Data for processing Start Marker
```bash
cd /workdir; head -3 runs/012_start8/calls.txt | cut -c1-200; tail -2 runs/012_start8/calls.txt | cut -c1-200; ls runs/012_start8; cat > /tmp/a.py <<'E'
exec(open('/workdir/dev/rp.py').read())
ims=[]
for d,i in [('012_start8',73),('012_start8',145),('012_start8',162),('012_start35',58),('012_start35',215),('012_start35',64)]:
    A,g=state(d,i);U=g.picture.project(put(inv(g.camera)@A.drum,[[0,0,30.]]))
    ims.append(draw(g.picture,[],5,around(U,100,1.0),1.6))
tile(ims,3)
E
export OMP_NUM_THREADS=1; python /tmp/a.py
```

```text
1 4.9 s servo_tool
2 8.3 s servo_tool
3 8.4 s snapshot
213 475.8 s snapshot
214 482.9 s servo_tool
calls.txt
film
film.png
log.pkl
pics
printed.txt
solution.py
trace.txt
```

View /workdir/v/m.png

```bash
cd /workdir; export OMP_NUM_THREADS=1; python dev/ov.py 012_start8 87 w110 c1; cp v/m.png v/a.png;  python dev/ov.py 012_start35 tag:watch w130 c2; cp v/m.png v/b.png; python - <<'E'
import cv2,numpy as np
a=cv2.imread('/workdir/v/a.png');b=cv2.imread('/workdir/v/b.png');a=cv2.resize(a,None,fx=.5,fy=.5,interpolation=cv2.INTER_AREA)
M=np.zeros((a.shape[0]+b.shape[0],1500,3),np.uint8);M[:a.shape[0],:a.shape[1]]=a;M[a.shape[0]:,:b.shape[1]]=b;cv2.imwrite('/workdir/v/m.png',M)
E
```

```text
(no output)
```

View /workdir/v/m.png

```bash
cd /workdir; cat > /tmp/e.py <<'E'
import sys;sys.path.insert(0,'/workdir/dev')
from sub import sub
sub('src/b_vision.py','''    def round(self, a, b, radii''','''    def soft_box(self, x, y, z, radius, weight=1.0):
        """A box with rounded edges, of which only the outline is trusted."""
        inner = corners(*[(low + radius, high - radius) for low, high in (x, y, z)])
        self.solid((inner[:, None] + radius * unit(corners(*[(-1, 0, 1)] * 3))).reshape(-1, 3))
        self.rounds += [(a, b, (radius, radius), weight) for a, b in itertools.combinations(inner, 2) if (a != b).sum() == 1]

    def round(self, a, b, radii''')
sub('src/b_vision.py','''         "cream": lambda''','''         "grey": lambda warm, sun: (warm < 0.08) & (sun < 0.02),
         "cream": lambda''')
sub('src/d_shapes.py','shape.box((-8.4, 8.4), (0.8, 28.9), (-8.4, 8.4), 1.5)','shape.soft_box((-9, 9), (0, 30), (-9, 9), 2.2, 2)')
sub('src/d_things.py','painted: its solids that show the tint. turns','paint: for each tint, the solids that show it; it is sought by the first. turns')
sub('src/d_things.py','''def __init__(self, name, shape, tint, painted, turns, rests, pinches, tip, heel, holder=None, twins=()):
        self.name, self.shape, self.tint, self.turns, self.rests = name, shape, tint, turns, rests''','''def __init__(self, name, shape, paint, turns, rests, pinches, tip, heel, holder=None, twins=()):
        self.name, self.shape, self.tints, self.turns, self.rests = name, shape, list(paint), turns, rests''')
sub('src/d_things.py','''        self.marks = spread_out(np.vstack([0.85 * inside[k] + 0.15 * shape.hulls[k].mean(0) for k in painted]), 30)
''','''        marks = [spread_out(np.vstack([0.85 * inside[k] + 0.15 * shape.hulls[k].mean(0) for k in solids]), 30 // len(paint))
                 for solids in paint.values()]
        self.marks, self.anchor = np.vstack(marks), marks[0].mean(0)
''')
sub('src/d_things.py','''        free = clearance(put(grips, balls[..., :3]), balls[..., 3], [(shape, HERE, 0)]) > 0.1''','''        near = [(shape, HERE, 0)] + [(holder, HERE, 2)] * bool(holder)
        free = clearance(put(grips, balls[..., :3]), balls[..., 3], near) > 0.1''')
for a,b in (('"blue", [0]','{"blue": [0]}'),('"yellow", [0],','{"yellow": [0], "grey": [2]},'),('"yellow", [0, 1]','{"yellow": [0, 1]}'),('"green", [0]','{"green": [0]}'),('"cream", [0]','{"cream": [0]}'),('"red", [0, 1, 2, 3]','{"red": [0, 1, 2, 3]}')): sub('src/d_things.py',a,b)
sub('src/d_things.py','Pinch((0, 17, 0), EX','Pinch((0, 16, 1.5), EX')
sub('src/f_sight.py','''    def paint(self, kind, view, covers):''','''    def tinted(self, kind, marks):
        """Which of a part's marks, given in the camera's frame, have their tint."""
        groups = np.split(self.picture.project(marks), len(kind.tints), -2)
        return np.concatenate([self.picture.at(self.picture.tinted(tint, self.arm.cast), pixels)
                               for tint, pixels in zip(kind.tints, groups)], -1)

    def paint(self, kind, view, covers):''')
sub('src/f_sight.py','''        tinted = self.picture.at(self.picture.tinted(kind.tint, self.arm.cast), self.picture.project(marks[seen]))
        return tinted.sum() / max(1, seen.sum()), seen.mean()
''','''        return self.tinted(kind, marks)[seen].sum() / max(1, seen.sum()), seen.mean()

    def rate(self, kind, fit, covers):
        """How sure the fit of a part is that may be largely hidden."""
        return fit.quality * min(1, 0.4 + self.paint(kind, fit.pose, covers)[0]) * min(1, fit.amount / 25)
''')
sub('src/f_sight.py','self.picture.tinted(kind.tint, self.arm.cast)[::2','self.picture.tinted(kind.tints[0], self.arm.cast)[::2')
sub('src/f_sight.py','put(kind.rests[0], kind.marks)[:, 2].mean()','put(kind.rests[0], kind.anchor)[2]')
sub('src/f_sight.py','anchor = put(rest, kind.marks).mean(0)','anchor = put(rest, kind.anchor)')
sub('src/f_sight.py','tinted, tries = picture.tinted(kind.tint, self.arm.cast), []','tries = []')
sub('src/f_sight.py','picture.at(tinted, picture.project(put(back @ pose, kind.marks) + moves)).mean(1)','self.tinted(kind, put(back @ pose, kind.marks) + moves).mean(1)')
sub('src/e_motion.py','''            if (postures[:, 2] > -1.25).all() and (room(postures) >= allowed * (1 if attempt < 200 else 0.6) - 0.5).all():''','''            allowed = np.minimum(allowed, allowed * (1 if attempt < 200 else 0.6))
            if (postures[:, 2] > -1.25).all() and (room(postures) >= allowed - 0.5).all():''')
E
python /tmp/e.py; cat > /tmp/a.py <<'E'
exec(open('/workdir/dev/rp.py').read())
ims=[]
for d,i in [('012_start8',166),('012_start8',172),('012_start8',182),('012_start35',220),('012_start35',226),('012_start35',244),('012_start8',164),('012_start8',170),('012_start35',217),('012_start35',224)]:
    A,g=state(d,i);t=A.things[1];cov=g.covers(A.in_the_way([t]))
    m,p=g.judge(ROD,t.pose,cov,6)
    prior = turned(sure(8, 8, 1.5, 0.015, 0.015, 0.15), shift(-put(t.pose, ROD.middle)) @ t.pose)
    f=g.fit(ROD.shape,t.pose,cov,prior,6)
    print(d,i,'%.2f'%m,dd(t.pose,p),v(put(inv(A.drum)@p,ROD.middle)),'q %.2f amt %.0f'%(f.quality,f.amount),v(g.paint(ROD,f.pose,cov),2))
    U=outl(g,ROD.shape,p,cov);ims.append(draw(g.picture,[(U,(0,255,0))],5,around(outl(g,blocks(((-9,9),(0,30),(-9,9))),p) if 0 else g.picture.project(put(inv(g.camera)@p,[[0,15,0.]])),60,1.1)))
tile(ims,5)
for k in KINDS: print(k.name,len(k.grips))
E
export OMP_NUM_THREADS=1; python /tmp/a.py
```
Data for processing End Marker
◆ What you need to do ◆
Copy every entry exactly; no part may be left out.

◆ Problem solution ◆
```bash
cd /workdir; head -3 runs/012_start8/calls.txt | cut -c1-200; tail -2 runs/012_start8/calls.txt | cut -c1-200; ls runs/012_start8; cat > /tmp/a.py <<'E'
exec(open('/workdir/dev/rp.py').read())
ims=[]
for d,i in [('012_start8',73),('012_start8',145),('012_start8',162),('012_start35',58),('012_start35',215),('012_start35',64)]:
    A,g=state(d,i);U=g.picture.project(put(inv(g.camera)@A.drum,[[0,0,30.]]))
    ims.append(draw(g.picture,[],5,around(U,100,1.0),1.6))
tile(ims,3)
E
export OMP_NUM_THREADS=1; python /tmp/a.py
```

```text
1 4.9 s servo_tool
2 8.3 s servo_tool
3 8.4 s snapshot
213 475.8 s snapshot
214 482.9 s servo_tool
calls.txt
film
film.png
log.pkl
pics
printed.txt
solution.py
trace.txt
```

View /workdir/v/m.png

```bash
cd /workdir; export OMP_NUM_THREADS=1; python dev/ov.py 012_start8 87 w110 c1; cp v/m.png v/a.png;  python dev/ov.py 012_start35 tag:watch w130 c2; cp v/m.png v/b.png; python - <<'E'
import cv2,numpy as np
a=cv2.imread('/workdir/v/a.png');b=cv2.imread('/workdir/v/b.png');a=cv2.resize(a,None,fx=.5,fy=.5,interpolation=cv2.INTER_AREA)
M=np.zeros((a.shape[0]+b.shape[0],1500,3),np.uint8);M[:a.shape[0],:a.shape[1]]=a;M[a.shape[0]:,:b.shape[1]]=b;cv2.imwrite('/workdir/v/m.png',M)
E
```

```text
(no output)
```

View /workdir/v/m.png

```bash
cd /workdir; cat > /tmp/e.py <<'E'
import sys;sys.path.insert(0,'/workdir/dev')
from sub import sub
sub('src/b_vision.py','''    def round(self, a, b, radii''','''    def soft_box(self, x, y, z, radius, weight=1.0):
        """A box with rounded edges, of which only the outline is trusted."""
        inner = corners(*[(low + radius, high - radius) for low, high in (x, y, z)])
        self.solid((inner[:, None] + radius * unit(corners(*[(-1, 0, 1)] * 3))).reshape(-1, 3))
        self.rounds += [(a, b, (radius, radius), weight) for a, b in itertools.combinations(inner, 2) if (a != b).sum() == 1]

    def round(self, a, b, radii''')
sub('src/b_vision.py','''         "cream": lambda''','''         "grey": lambda warm, sun: (warm < 0.08) & (sun < 0.02),
         "cream": lambda''')
sub('src/d_shapes.py','shape.box((-8.4, 8.4), (0.8, 28.9), (-8.4, 8.4), 1.5)','shape.soft_box((-9, 9), (0, 30), (-9, 9), 2.2, 2)')
sub('src/d_things.py','painted: its solids that show the tint. turns','paint: for each tint, the solids that show it; it is sought by the first. turns')
sub('src/d_things.py','''def __init__(self, name, shape, tint, painted, turns, rests, pinches, tip, heel, holder=None, twins=()):
        self.name, self.shape, self.tint, self.turns, self.rests = name, shape, tint, turns, rests''','''def __init__(self, name, shape, paint, turns, rests, pinches, tip, heel, holder=None, twins=()):
        self.name, self.shape, self.tints, self.turns, self.rests = name, shape, list(paint), turns, rests''')
sub('src/d_things.py','''        self.marks = spread_out(np.vstack([0.85 * inside[k] + 0.15 * shape.hulls[k].mean(0) for k in painted]), 30)
''','''        marks = [spread_out(np.vstack([0.85 * inside[k] + 0.15 * shape.hulls[k].mean(0) for k in solids]), 30 // len(paint))
                 for solids in paint.values()]
        self.marks, self.anchor = np.vstack(marks), marks[0].mean(0)
''')
sub('src/d_things.py','''        free = clearance(put(grips, balls[..., :3]), balls[..., 3], [(shape, HERE, 0)]) > 0.1''','''        near = [(shape, HERE, 0)] + [(holder, HERE, 2)] * bool(holder)
        free = clearance(put(grips, balls[..., :3]), balls[..., 3], near) > 0.1''')
for a,b in (('"blue", [0]','{"blue": [0]}'),('"yellow", [0],','{"yellow": [0], "grey": [2]},'),('"yellow", [0, 1]','{"yellow": [0, 1]}'),('"green", [0]','{"green": [0]}'),('"cream", [0]','{"cream": [0]}'),('"red", [0, 1, 2, 3]','{"red": [0, 1, 2, 3]}')): sub('src/d_things.py',a,b)
sub('src/d_things.py','Pinch((0, 17, 0), EX','Pinch((0, 16, 1.5), EX')
sub('src/f_sight.py','''    def paint(self, kind, view, covers):''','''    def tinted(self, kind, marks):
        """Which of a part's marks, given in the camera's frame, have their tint."""
        groups = np.split(self.picture.project(marks), len(kind.tints), -2)
        return np.concatenate([self.picture.at(self.picture.tinted(tint, self.arm.cast), pixels)
                               for tint, pixels in zip(kind.tints, groups)], -1)

    def paint(self, kind, view, covers):''')
sub('src/f_sight.py','''        tinted = self.picture.at(self.picture.tinted(kind.tint, self.arm.cast), self.picture.project(marks[seen]))
        return tinted.sum() / max(1, seen.sum()), seen.mean()
''','''        return self.tinted(kind, marks)[seen].sum() / max(1, seen.sum()), seen.mean()

    def rate(self, kind, fit, covers):
        """How sure the fit of a part is that may be largely hidden."""
        return fit.quality * min(1, 0.4 + self.paint(kind, fit.pose, covers)[0]) * min(1, fit.amount / 25)
''')
sub('src/f_sight.py','self.picture.tinted(kind.tint, self.arm.cast)[::2','self.picture.tinted(kind.tints[0], self.arm.cast)[::2')
sub('src/f_sight.py','put(kind.rests[0], kind.marks)[:, 2].mean()','put(kind.rests[0], kind.anchor)[2]')
sub('src/f_sight.py','anchor = put(rest, kind.marks).mean(0)','anchor = put(rest, kind.anchor)')
sub('src/f_sight.py','tinted, tries = picture.tinted(kind.tint, self.arm.cast), []','tries = []')
sub('src/f_sight.py','picture.at(tinted, picture.project(put(back @ pose, kind.marks) + moves)).mean(1)','self.tinted(kind, put(back @ pose, kind.marks) + moves).mean(1)')
sub('src/e_motion.py','''            if (postures[:, 2] > -1.25).all() and (room(postures) >= allowed * (1 if attempt < 200 else 0.6) - 0.5).all():''','''            allowed = np.minimum(allowed, allowed * (1 if attempt < 200 else 0.6))
            if (postures[:, 2] > -1.25).all() and (room(postures) >= allowed - 0.5).all():''')
E
python /tmp/e.py; cat > /tmp/a.py <<'E'
exec(open('/workdir/dev/rp.py').read())
ims=[]
for d,i in [('012_start8',166),('012_start8',172),('012_start8',182),('012_start35',220),('012_start35',226),('012_start35',244),('012_start8',164),('012_start8',170),('012_start35',217),('012_start35',224)]:
    A,g=state(d,i);t=A.things[1];cov=g.covers(A.in_the_way([t]))
    m,p=g.judge(ROD,t.pose,cov,6)
    prior = turned(sure(8, 8, 1.5, 0.015, 0.015, 0.15), shift(-put(t.pose, ROD.middle)) @ t.pose)
    f=g.fit(ROD.shape,t.pose,cov,prior,6)
    print(d,i,'%.2f'%m,dd(t.pose,p),v(put(inv(A.drum)@p,ROD.middle)),'q %.2f amt %.0f'%(f.quality,f.amount),v(g.paint(ROD,f.pose,cov),2))
    U=outl(g,ROD.shape,p,cov);ims.append(draw(g.picture,[(U,(0,255,0))],5,around(outl(g,blocks(((-9,9),(0,30),(-9,9))),p) if 0 else g.picture.project(put(inv(g.camera)@p,[[0,15,0.]])),60,1.1)))
tile(ims,5)
for k in KINDS: print(k.name,len(k.grips))
E
export OMP_NUM_THREADS=1; python /tmp/a.py
```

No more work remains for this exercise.